Today, I stand in the kitchen surrounded by sugar cookies. They're out of the oven, half-iced, and cooked unevenly because I'm still learning to roll dough correctly (after 29 years!)
All of the baking and rolling and icing makes me think of my mom. It's too true that we don't fully appreciate our own moms until we ourselves are moms.
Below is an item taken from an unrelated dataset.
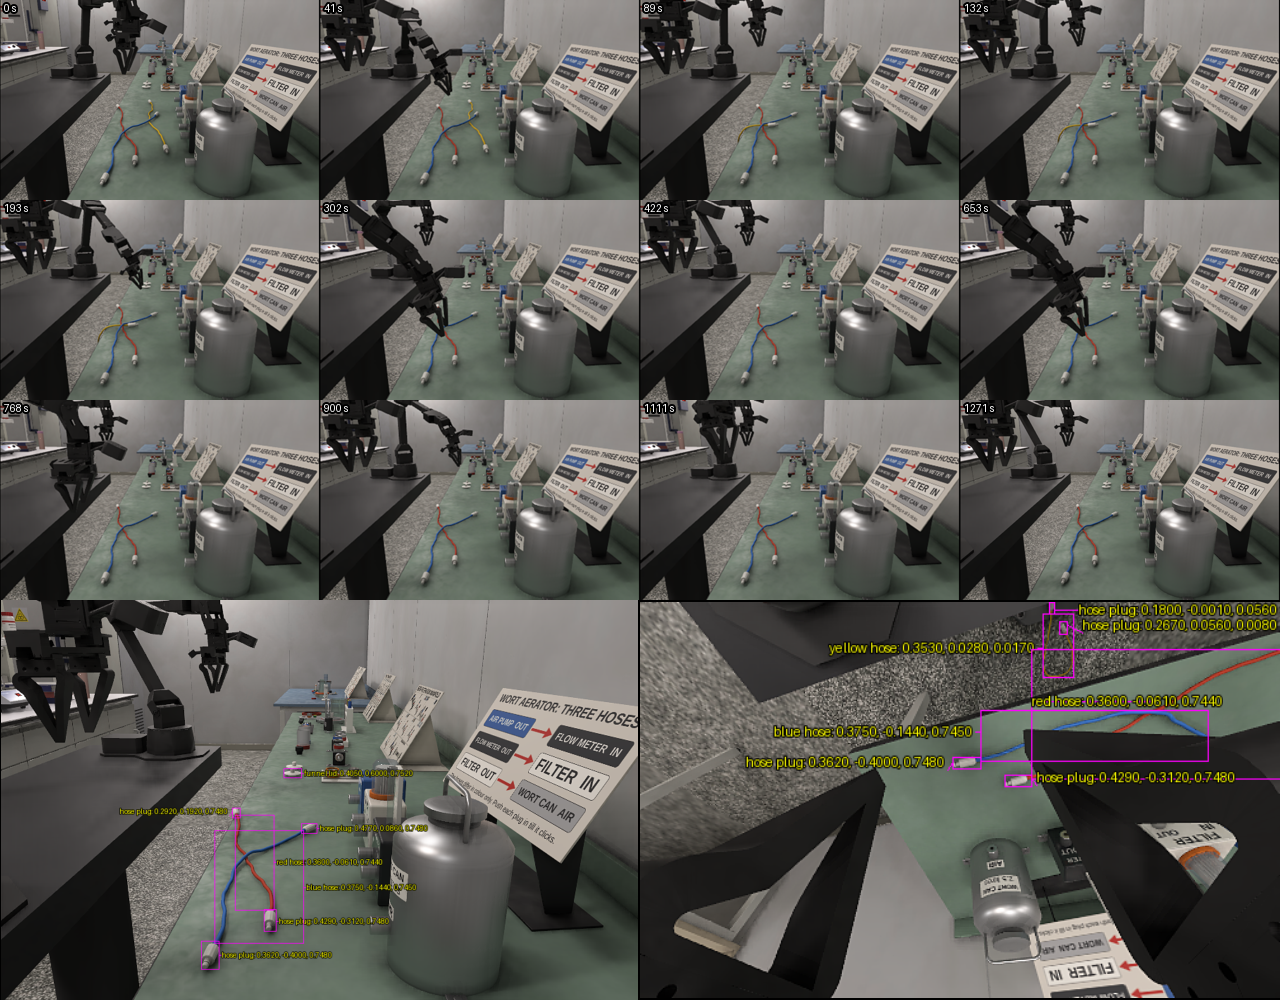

My mom used to make sugar cookies at every major holiday: Halloween, Christmas, Valentine's, Easter... she'd bake them and then let us help ice them and add the eyes and decorations as we saw fit. When I was a kid, it looked like this:
(Skipping in from careless play)
Mom: I have cookies, you want to ice them?
Me: Yes!
I never realized that "I have cookies" meant she'd spent the last 2-4 hours mixing, rolling, cleaning... I never stopped to think that she had a million other things going on. It was just cookie day. Man, I love that lady.
This got me thinking about other things. Like the fact that if I brought home 1 or 14 friends, she'd order pizza for us or hand out candy bars like a vending machine or have fresh baked brownies. Like the fact that I had more experiences in my youth than most people have their whole lives. Like the fact that she constantly had a new art project, a new science experiment, or a new pet for us to use as we learned through play. And she did it all for us, all without ever having anyone fully realize the depth of love and effort she was pouring into us, every single day.
I take being a mom more seriously than any other job I've ever had. I love it, I throw myself into it. If only I can give my girls what my mom gave me.
Today, I appreciate my mom.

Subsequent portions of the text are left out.